Nas capitais, destacaram-se Florianópolis (10,7%), São Paulo (10,1%) e Manaus (9,4%). A informalidade é alta em algumas regiões, como Roraima (76,9%), Pará (74,1%) e Tocantins (71,5%), mas menor em Santa Catarina (30%), Rio Grande do Sul (32,6%) e Paraná (33,2%). Segundo o IBGE, a principal categoria de trabalhadores culturais é o profissional por conta própria (43%), seguido dos empregados do setor privado com carteira assinada (34,4%) e sem carteira (14,3%).
A Lei Rouanet é responsável pela manutenção de centenas de instituições culturais em todo o país, incluindo o MASP (SP), Museu do Amanhã (RJ), Instituto Inhotim (MG), Museu Oscar Niemeyer (PR), Museu Paço do Frevo (PE), Museu da Amazônia (AM), Museu Nacional da Cultura Afro-brasileira (BA) e Casa da Vovó Dedé (CE).
Além disso, viabiliza mais de 400 festivais de arte e eventos contínuos, entre eles o Festival de Teatro de Curitiba (PR), Festival de Cinema de São Paulo (SP), Festival Internacional de Arte Naif (PB) e Festival Favela Cria (RJ). Festivais de cultura popular em municípios menores também são apoiados, como o Festival da Galinha Recheada (RS), Festival Folclórico de Silves (AM) e Festival Nacional de Danças Folclóricas de Blumenau (SC).
Mais de 600 iniciativas de formação artística recebem recursos da Lei, como Talentos da Amazônia (AM), Instituto Baccarelli (SP), Teias da Juventude (CE), Orquestra Jovem de Maragogi (AL) e Escola do Teatro Bolshoi no Brasil (SC). Cerca de 120 grupos e coletivos também são mantidos, incluindo o Grupo Corpo (MG), Grupo Galpão (MG), Grupo de Teatro Palha (PA), Orquestra Sinfônica do Estado de São Paulo e o bloco carnavalesco Ilê Aiyê (BA).

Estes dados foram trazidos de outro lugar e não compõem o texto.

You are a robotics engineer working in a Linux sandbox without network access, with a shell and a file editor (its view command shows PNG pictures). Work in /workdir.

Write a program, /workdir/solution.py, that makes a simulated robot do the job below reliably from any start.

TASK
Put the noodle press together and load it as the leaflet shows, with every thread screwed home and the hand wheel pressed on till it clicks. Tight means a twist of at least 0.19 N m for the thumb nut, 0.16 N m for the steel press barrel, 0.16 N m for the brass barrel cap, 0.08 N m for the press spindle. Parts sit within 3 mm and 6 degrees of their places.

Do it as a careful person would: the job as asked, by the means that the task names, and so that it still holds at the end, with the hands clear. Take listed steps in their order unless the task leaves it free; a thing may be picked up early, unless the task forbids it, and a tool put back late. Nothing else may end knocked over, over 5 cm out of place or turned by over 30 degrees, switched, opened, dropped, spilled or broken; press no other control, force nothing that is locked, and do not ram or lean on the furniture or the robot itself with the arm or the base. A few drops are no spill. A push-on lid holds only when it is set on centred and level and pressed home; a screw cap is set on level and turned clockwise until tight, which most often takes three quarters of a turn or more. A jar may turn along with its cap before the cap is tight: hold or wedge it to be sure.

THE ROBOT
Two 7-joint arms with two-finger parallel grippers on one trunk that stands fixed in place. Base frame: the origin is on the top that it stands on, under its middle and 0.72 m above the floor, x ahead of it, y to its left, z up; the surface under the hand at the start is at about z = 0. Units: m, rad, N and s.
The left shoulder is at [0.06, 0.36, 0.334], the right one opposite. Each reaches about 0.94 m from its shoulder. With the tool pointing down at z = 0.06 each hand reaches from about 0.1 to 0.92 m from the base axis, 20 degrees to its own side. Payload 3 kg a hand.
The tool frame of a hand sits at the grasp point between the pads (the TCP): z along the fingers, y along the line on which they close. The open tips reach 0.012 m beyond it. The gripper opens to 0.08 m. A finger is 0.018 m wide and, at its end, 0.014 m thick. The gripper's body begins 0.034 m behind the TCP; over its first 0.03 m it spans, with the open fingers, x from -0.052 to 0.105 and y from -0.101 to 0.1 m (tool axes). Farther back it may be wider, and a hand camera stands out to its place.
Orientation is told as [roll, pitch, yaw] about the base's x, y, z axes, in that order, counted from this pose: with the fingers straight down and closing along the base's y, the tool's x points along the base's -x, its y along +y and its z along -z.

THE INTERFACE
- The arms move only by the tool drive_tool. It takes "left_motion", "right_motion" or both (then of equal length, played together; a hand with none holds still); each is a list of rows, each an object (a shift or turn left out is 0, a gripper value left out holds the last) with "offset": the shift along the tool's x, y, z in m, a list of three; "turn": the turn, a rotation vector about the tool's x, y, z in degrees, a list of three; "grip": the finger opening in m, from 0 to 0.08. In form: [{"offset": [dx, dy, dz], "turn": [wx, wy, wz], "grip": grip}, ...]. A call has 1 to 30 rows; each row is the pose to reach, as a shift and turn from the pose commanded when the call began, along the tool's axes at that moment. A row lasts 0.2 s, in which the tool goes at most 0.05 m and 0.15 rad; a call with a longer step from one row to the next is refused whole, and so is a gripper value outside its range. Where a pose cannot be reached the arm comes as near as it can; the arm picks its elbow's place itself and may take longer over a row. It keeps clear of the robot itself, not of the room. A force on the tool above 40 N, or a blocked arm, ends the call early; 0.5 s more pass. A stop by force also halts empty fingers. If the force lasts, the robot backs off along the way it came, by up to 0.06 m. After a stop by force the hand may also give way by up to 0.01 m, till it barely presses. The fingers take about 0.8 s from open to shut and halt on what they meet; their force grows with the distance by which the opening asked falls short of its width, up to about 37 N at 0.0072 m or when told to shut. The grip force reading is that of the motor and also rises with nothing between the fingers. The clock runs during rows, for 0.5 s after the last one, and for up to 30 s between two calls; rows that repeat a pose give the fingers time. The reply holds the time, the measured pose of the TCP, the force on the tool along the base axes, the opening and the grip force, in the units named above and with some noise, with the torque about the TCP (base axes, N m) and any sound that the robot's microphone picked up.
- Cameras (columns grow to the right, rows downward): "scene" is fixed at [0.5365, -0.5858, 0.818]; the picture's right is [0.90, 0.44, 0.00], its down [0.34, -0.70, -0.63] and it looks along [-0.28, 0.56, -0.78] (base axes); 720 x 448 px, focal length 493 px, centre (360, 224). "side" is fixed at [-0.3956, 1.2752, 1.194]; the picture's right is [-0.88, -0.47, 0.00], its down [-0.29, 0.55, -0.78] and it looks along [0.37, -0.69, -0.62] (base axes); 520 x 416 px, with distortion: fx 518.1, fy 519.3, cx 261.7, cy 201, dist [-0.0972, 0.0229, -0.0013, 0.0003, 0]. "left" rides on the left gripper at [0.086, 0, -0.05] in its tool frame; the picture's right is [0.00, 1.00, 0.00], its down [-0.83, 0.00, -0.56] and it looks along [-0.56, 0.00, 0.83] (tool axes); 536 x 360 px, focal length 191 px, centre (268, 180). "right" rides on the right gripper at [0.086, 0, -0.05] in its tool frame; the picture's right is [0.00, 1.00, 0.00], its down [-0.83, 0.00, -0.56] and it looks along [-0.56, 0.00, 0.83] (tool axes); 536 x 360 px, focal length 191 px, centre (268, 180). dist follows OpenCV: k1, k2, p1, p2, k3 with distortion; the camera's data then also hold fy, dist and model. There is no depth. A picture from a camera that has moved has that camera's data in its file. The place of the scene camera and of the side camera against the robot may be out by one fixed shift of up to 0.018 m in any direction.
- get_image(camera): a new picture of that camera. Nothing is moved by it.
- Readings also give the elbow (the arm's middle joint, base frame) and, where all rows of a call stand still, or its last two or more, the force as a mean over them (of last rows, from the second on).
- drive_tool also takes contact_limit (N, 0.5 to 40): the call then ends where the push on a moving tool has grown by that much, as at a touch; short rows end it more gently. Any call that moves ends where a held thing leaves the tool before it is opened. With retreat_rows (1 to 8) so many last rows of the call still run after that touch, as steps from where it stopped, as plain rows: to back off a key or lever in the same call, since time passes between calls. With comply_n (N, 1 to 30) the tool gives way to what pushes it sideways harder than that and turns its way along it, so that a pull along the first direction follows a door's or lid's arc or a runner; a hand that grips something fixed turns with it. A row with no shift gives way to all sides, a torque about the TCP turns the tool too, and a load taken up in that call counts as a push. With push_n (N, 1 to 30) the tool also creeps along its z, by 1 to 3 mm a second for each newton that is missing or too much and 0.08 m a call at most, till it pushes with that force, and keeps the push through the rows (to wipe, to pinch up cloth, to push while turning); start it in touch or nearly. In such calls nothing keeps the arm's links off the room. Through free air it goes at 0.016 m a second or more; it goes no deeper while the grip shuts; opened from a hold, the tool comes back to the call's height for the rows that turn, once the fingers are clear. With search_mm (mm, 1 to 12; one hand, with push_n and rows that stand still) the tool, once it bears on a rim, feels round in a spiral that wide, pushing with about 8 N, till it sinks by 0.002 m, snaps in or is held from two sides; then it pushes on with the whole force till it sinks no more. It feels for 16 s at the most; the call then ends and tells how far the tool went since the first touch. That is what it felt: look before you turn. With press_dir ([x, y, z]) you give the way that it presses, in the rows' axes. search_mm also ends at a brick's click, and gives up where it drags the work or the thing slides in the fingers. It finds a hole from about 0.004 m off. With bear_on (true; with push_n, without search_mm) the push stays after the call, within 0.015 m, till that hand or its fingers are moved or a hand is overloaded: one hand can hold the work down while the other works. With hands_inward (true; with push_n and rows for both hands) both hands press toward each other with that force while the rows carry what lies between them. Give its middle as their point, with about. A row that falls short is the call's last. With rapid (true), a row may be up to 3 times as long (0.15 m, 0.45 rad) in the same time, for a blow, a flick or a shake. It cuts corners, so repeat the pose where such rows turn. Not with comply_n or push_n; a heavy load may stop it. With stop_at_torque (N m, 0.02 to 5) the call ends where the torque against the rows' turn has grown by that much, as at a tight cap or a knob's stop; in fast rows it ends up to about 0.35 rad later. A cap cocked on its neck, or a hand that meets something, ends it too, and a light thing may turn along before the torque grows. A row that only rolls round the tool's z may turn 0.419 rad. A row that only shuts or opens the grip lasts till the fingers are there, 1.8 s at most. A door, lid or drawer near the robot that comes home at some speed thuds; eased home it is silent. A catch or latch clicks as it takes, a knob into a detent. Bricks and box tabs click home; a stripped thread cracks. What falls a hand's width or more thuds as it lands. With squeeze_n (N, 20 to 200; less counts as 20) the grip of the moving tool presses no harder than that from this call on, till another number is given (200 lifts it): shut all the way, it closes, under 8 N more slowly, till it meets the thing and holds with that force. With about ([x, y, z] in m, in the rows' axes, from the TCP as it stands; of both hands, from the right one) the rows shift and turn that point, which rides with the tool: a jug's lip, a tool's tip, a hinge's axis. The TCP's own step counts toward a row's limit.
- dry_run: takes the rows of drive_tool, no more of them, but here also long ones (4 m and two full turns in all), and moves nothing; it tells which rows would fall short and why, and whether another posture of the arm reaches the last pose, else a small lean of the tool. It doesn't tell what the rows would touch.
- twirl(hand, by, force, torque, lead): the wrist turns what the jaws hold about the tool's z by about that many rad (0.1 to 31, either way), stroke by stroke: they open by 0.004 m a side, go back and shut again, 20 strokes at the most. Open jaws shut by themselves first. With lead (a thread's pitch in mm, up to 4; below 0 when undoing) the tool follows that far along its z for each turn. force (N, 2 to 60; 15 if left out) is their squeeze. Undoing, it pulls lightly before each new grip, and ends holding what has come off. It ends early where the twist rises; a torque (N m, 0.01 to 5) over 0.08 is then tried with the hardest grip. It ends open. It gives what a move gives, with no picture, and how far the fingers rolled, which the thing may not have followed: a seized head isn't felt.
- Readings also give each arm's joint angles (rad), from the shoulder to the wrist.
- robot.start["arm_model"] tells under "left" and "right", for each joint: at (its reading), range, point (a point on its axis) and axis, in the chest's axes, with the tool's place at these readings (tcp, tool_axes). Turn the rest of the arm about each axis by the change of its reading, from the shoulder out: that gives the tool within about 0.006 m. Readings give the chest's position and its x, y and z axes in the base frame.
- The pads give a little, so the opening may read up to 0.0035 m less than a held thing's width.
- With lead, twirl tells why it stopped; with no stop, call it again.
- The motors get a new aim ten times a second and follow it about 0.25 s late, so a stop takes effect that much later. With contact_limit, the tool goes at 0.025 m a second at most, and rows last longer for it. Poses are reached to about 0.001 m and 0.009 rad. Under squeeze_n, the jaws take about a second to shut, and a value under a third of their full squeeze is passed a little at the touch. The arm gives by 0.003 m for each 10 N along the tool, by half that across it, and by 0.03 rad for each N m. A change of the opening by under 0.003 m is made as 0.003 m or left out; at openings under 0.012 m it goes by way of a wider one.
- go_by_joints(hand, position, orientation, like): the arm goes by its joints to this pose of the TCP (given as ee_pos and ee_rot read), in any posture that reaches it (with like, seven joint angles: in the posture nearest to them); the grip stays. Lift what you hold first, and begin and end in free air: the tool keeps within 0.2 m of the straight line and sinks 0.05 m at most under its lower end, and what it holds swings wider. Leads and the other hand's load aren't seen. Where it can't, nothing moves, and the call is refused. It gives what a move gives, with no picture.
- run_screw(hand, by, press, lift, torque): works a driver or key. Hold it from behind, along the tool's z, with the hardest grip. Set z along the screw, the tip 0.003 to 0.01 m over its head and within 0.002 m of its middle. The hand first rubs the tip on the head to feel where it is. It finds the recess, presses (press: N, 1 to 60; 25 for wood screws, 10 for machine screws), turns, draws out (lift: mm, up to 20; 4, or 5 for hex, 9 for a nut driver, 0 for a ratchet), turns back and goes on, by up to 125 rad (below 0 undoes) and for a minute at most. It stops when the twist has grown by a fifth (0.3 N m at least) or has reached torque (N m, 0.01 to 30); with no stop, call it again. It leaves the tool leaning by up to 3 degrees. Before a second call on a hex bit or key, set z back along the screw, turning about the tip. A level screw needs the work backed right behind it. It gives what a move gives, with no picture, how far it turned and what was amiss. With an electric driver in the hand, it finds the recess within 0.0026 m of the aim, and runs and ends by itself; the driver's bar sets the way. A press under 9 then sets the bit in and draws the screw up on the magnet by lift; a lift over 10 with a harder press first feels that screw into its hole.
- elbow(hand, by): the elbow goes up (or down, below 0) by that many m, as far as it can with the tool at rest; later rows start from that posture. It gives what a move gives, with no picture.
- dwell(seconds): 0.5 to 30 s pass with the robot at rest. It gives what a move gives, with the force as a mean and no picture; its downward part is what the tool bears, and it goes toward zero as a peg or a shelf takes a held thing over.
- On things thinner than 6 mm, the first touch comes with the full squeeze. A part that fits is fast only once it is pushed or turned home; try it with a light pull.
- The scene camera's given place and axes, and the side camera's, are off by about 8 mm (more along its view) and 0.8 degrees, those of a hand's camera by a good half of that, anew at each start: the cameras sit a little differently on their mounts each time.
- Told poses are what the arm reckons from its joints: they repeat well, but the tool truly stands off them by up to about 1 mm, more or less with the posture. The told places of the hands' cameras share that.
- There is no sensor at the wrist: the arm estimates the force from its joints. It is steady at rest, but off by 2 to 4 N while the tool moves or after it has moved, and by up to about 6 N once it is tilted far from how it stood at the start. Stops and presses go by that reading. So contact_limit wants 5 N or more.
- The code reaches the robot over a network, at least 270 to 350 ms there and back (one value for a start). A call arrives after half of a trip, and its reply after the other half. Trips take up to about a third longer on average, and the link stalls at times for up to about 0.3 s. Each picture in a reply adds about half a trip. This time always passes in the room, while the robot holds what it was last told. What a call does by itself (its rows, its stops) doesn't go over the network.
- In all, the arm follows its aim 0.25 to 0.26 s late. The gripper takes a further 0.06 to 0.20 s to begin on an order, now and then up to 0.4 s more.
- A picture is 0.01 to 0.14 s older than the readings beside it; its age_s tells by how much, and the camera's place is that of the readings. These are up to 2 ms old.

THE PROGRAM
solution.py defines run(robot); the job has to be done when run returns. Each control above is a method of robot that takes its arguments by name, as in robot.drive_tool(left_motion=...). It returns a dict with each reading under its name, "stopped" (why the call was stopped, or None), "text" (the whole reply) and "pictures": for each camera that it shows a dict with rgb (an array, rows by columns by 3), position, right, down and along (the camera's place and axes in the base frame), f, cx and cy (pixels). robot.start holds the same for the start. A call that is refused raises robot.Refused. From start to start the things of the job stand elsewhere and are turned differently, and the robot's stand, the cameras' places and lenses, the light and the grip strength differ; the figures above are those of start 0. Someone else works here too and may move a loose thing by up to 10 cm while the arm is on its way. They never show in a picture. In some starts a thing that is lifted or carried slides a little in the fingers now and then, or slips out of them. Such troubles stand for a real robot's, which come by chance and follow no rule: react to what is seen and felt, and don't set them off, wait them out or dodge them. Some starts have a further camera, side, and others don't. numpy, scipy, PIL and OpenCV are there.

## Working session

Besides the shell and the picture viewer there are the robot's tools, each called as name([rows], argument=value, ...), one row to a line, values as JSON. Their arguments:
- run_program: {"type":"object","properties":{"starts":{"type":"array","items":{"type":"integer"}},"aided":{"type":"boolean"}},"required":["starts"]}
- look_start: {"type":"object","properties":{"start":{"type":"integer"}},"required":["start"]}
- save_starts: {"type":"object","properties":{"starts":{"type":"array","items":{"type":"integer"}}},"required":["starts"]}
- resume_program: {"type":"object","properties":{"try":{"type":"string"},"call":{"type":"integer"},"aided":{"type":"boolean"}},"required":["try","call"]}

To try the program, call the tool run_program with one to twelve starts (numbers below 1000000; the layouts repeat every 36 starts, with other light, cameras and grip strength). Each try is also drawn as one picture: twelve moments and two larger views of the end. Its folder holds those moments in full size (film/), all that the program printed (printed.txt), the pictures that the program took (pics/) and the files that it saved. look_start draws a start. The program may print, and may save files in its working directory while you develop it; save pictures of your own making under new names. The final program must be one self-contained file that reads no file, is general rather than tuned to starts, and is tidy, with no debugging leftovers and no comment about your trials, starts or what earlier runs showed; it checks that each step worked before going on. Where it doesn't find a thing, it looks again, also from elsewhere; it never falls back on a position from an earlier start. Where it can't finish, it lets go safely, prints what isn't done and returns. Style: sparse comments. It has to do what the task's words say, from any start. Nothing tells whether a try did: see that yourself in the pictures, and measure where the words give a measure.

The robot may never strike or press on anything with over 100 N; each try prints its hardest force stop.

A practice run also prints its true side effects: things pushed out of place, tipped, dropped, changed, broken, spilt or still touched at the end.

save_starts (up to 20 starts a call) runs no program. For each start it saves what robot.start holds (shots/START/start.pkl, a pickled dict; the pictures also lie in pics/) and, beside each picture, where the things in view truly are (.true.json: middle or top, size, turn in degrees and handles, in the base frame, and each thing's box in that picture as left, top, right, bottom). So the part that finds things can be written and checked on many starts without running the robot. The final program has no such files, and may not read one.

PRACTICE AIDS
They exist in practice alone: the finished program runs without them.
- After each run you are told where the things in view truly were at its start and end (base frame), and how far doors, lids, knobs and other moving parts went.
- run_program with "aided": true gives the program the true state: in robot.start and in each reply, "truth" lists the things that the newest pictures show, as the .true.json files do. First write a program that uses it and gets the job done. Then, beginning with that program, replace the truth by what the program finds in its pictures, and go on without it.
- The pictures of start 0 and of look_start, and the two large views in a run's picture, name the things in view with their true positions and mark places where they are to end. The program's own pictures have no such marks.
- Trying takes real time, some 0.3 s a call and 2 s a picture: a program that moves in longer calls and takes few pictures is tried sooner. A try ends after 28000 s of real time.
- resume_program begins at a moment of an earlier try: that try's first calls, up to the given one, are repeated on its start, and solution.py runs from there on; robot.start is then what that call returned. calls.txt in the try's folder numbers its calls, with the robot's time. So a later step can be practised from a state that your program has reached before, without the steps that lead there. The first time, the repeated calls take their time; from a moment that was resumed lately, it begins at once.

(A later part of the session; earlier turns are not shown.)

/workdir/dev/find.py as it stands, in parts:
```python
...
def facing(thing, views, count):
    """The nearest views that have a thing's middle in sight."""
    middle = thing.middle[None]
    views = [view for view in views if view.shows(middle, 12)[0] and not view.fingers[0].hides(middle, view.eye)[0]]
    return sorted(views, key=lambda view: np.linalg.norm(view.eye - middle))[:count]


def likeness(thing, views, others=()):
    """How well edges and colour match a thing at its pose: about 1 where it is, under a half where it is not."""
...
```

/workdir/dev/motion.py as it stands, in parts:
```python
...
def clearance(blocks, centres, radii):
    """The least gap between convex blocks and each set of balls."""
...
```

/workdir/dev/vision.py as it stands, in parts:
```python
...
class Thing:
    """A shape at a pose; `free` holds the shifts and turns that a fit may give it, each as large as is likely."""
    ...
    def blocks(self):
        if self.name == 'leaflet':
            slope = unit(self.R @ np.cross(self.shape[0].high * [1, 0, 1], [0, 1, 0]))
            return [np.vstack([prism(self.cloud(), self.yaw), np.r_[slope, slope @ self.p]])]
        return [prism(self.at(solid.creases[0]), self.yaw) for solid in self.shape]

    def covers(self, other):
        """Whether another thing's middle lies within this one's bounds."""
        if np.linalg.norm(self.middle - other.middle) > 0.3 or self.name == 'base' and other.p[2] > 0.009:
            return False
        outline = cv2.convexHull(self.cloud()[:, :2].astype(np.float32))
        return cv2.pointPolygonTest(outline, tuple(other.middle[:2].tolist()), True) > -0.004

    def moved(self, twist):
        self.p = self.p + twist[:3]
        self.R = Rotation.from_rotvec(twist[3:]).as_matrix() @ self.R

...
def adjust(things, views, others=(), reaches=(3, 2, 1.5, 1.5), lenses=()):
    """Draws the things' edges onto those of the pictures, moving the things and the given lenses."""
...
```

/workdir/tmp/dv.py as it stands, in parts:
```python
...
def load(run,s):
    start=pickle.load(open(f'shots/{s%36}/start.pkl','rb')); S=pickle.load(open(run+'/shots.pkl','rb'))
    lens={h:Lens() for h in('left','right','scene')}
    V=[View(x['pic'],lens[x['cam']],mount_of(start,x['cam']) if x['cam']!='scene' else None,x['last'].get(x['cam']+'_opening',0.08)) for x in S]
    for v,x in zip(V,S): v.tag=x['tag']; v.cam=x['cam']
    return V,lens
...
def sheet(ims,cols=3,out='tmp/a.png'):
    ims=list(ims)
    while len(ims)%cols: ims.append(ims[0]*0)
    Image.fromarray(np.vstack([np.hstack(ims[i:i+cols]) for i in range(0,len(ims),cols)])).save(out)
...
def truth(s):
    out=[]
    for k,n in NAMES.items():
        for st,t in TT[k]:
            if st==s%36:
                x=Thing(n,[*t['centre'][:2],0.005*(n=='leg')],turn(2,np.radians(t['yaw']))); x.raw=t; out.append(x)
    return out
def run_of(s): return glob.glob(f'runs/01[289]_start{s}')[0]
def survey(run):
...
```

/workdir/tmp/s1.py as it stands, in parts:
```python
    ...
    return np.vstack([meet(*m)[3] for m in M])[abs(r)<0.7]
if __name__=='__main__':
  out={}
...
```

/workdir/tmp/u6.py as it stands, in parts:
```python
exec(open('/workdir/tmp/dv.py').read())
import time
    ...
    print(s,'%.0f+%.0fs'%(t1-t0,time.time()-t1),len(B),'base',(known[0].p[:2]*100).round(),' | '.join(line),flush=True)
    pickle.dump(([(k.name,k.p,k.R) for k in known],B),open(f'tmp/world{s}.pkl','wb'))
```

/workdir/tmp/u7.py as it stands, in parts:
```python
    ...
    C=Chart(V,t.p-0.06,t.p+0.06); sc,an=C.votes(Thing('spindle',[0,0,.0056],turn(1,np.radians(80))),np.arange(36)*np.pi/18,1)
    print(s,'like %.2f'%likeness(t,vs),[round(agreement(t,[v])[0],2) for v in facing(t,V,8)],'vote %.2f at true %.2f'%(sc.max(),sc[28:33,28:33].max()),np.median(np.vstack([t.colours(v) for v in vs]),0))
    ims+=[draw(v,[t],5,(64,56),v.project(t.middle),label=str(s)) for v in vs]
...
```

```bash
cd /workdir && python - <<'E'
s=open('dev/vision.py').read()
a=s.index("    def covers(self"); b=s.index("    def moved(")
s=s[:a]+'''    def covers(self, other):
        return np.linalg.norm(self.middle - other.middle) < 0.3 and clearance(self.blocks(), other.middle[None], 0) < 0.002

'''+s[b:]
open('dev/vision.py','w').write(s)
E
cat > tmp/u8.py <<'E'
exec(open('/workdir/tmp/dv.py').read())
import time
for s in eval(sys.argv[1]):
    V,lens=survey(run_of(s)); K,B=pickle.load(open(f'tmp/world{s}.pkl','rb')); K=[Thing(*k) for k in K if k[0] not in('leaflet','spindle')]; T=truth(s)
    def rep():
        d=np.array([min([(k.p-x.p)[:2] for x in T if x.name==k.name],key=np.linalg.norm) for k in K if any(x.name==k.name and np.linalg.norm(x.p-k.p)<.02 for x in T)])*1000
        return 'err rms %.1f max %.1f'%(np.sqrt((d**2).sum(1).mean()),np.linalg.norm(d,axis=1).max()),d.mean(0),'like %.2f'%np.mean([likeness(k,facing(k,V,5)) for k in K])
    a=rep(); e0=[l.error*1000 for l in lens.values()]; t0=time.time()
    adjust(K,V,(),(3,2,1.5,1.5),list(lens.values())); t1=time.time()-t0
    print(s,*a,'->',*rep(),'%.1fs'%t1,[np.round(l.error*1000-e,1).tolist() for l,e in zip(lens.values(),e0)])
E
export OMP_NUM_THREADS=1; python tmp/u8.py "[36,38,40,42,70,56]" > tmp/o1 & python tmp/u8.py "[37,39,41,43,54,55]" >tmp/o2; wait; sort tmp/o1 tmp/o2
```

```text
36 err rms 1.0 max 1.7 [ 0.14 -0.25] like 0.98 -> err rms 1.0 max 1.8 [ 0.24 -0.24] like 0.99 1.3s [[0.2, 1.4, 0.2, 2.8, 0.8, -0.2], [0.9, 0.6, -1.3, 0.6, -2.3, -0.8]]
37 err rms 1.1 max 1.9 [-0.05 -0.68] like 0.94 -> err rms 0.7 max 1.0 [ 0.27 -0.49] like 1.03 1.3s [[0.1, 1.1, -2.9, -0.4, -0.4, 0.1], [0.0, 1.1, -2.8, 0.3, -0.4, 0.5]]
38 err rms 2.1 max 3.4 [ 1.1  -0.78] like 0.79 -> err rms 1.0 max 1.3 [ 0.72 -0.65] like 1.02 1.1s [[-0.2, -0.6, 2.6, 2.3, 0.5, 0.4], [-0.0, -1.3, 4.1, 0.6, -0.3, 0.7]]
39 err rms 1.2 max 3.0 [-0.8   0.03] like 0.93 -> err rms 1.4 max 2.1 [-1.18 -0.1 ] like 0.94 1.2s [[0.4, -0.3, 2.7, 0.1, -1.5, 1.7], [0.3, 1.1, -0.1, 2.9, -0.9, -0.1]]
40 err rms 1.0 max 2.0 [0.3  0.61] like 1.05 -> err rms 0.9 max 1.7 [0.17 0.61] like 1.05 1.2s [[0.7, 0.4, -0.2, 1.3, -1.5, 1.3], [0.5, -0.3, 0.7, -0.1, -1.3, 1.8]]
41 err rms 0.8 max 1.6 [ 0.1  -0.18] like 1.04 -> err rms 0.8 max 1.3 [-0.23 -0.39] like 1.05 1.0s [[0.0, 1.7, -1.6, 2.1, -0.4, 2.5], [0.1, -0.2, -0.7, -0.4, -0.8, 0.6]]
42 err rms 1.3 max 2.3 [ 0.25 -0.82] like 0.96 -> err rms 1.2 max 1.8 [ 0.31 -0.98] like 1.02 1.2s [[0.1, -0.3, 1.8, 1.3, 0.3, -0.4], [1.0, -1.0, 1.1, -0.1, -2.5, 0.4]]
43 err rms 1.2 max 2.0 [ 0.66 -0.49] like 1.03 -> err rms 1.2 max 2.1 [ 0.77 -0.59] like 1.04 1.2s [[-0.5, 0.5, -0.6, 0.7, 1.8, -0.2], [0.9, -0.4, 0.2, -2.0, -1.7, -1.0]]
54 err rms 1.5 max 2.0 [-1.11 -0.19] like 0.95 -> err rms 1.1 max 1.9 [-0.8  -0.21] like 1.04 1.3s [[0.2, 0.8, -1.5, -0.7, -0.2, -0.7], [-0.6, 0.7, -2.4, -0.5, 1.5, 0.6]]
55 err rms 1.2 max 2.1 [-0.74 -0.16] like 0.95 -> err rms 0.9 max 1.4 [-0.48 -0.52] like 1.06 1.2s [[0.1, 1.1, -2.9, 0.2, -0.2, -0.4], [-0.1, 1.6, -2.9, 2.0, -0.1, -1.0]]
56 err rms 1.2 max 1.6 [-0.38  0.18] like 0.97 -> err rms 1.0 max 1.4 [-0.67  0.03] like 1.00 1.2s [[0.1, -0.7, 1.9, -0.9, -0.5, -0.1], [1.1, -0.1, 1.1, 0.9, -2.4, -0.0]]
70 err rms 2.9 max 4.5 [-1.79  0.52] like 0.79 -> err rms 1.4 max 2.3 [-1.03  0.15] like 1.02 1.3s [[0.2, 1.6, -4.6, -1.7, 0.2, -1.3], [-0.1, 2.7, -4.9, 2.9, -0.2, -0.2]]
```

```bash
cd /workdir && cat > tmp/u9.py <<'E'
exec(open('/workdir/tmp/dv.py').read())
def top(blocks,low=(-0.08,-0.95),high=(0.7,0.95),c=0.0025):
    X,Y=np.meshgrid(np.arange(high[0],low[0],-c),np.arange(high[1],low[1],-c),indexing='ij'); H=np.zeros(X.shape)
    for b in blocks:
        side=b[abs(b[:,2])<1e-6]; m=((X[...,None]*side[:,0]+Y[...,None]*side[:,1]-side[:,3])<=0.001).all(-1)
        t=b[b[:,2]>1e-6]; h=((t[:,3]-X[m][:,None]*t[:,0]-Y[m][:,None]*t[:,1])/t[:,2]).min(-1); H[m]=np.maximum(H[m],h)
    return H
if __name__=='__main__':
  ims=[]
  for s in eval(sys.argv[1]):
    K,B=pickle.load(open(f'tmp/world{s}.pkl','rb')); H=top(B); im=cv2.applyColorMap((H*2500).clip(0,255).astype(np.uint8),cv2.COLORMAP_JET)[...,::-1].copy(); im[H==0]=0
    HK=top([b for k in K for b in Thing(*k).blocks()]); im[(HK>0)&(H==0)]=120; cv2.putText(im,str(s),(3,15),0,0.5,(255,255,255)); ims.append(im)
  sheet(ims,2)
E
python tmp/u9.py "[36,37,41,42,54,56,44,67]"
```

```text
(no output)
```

O incentivo ainda apoia ações de empreendedorismo cultural em territórios vulneráveis, com projetos como Expo Favela (SP), Programa Jovem de Expressão (DF), Conexão da Periferia (GO), Prêmio Pretas Potências (SP) e PerifaImpacto (SP).
Nos últimos anos, o teatro musical consolidou-se como um segmento em expansão, promovendo emprego e turismo cultural. Hoje circulam pelo país 106 espetáculos, entre eles Elza, o Musical, Tom Jobim Musical, Rita Lee – Uma Autobiografia Musical, Torto Arado, o Musical, Tim Maia – Vale Tudo, Djavan – Vidas pra Contar e Ney Matogrosso – Homem com H.
No ano passado, ao completar 34 anos, a Lei Rouanet totalizou R$ 33,6 bilhões em investimentos nominais (R$ 60,5 bilhões corrigidos), gerando uma movimentação econômica de R$ 441,7 bilhões, segundo pesquisa da FGV, e impactando praticamente todos os setores produtivos do país. Esses números mostram que o incentivo cultural não apenas mantém a arte viva, mas também dinamiza a economia e amplia oportunidades em todo o território nacional.